If we've learned anything from the turmoil at NBC's Today, it's that morning show co-anchors better like each other if they're going to succeed.

Chris Cuomo and Kate Bolduan, the duo that will lead CNN's New Day when it premieres on June 17, appear to have that aspect of the job down. They frequently have lunch or go out for drinks. They attended the White House Correspondents' Dinner together along with her husband. They've worked out at the gym. ("I'd like you to know I can do more pull ups than Chris," Bolduan notes.) Cuomo even helped Bolduan move into her New York apartment. "We organized her clothing racks," he says.

Bolduan, a former CNN congressional correspondent who at 29 will be the youngest network morning show anchor, calls Cuomo "the brother I've always wanted." Cuomo, 42, is embracing the role. "She's got somebody sitting next to her every morning who cares about her and wants to see her do well," he says. "Most of the teams you see on TV, stay on TV. This has been the opposite for me. Everything we've gotten to know about each other has been real."

Cuomo speaks from experience, having served as news anchor on ABC's Good Morning America from 2006 to 2009 when it toiled behind NBC. He's glad to see his old GMA pals ascend to first place and takes no joy in the demise of his former rivals at NBC where ratings woes and backstage drama have Today and its co-anchor Matt Lauer a constant tabloid target. "What's happened at Today is one of the ugly realities of media culture — how people get built up and torn down in a never ending cycle," says Cuomo. "I kind of ignore that as someone who is constantly one step away of being a victim of it."

Michaela Pereira, who will serve as newsreader on New Day, arguably has the strongest track record as a member of a morning TV ensemble, having served as co-host of the top rated local program in Los Angeles on KTLA. She was the first person CNN Worldwide president Jeff Zucker approached for New Day. Born to a Canadian mother and Jamaican father, Pereira, 42, rounds out a geographically and culturally diverse team that has Bolduan, an Indiana native who grew up hunting duck and pheasant, and Cuomo, the son of a former New York governor and the brother of the current one. While not many details about the show's content were revealed at a Friday press briefing, Jim Murphy, senior executive producer of CNN's morning programming, says New Day will have the same mix of news and lighter moments that audiences have traditionally gravitated to at breakfast time. "Like CNN it will be a newsy morning program," he says. "Unlike CNN it will be looser and a bit more fun."

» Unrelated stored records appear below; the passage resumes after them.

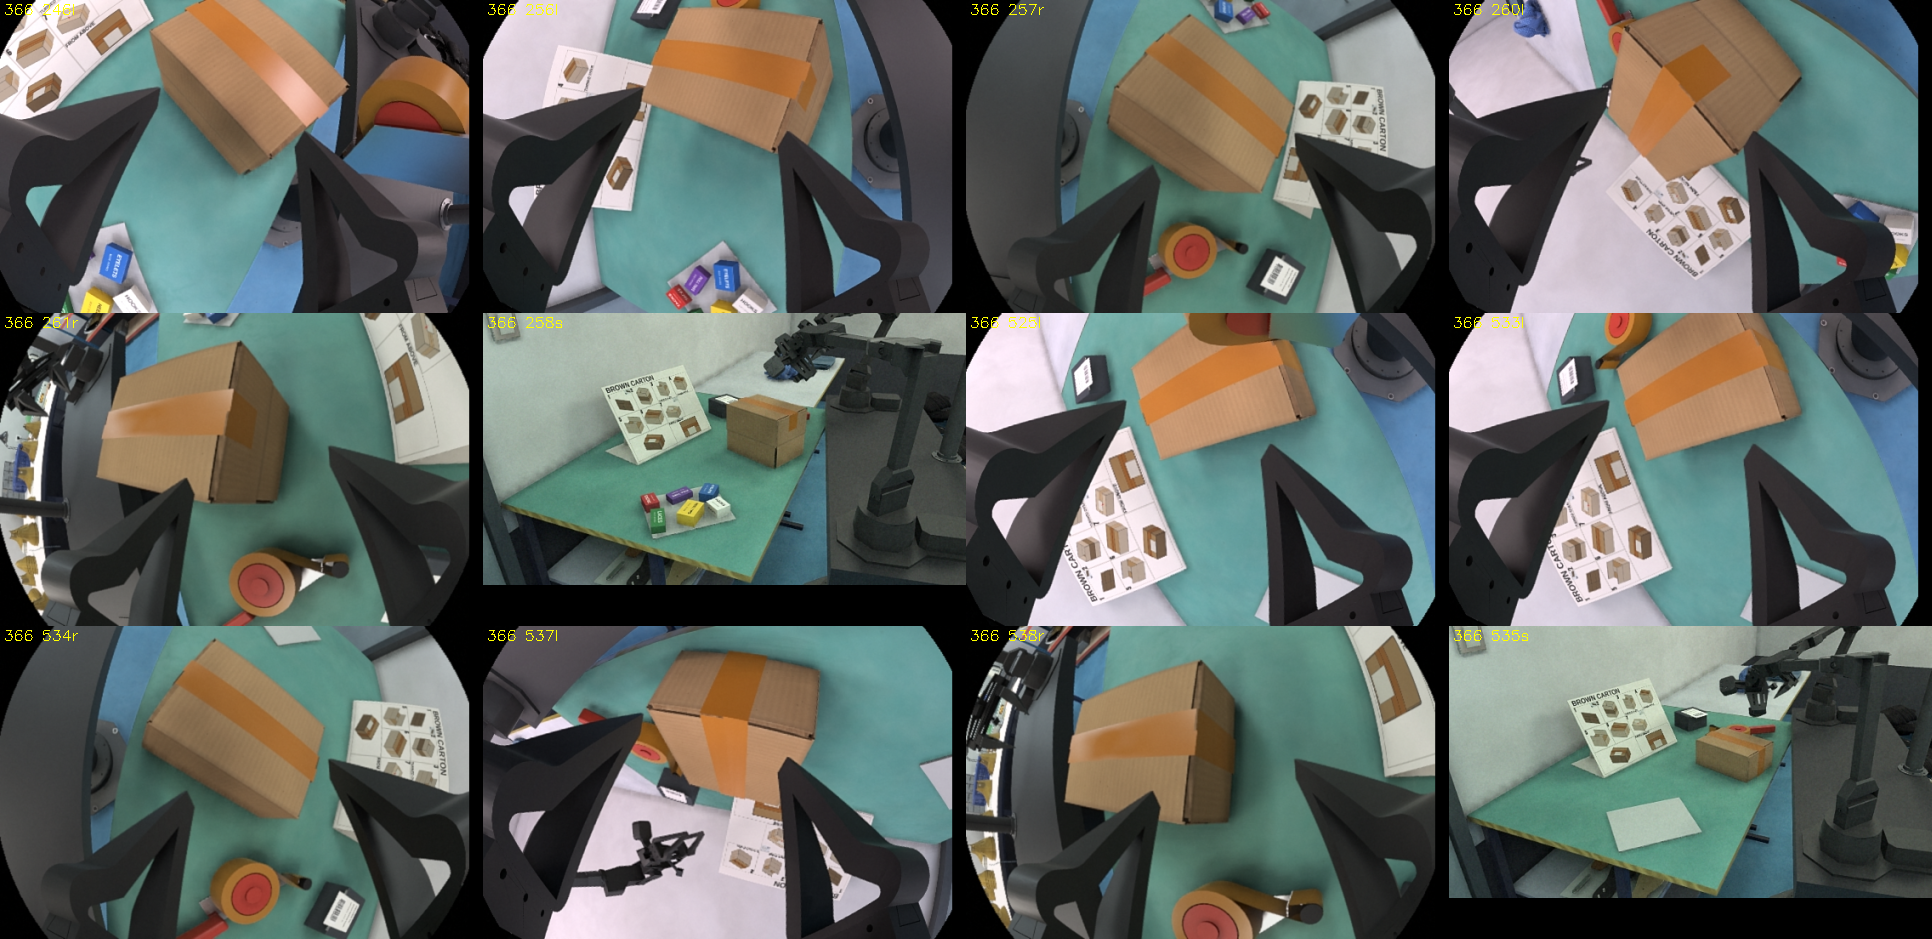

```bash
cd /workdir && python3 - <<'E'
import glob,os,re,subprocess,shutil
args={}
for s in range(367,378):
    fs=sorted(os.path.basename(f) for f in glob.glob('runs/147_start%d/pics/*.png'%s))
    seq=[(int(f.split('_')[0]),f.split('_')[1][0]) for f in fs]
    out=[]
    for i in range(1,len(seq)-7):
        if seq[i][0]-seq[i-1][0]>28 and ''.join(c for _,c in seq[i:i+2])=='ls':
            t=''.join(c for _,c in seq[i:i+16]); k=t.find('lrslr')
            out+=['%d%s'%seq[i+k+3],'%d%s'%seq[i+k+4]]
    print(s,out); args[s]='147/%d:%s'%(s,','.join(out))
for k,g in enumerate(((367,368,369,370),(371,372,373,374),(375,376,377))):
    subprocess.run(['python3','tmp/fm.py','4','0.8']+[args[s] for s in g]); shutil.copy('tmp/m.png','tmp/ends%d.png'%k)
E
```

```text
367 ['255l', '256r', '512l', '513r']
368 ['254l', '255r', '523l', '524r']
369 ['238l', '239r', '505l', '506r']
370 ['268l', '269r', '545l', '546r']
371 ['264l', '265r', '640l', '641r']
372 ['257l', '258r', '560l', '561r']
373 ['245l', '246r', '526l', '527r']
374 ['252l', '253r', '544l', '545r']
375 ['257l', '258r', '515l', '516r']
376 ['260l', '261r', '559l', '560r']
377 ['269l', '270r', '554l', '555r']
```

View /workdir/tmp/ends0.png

But it will be awhile before New Day shows up in the rear view mirror of the competition. Morning TV habits are hard to change and previous CNN regimes never made the A.M. hours a top priority. Zucker, once a wunderkind executive producer at Today, is fully aware of the challenge, but says it's one that CNN has to take on as the morning has long been the most lucrative time period for the rest of TV news. "This is the biggest opportunity time period for CNN and it's historically where we've done the least," he says. "You can't have a network like this and not start the day with a strong program."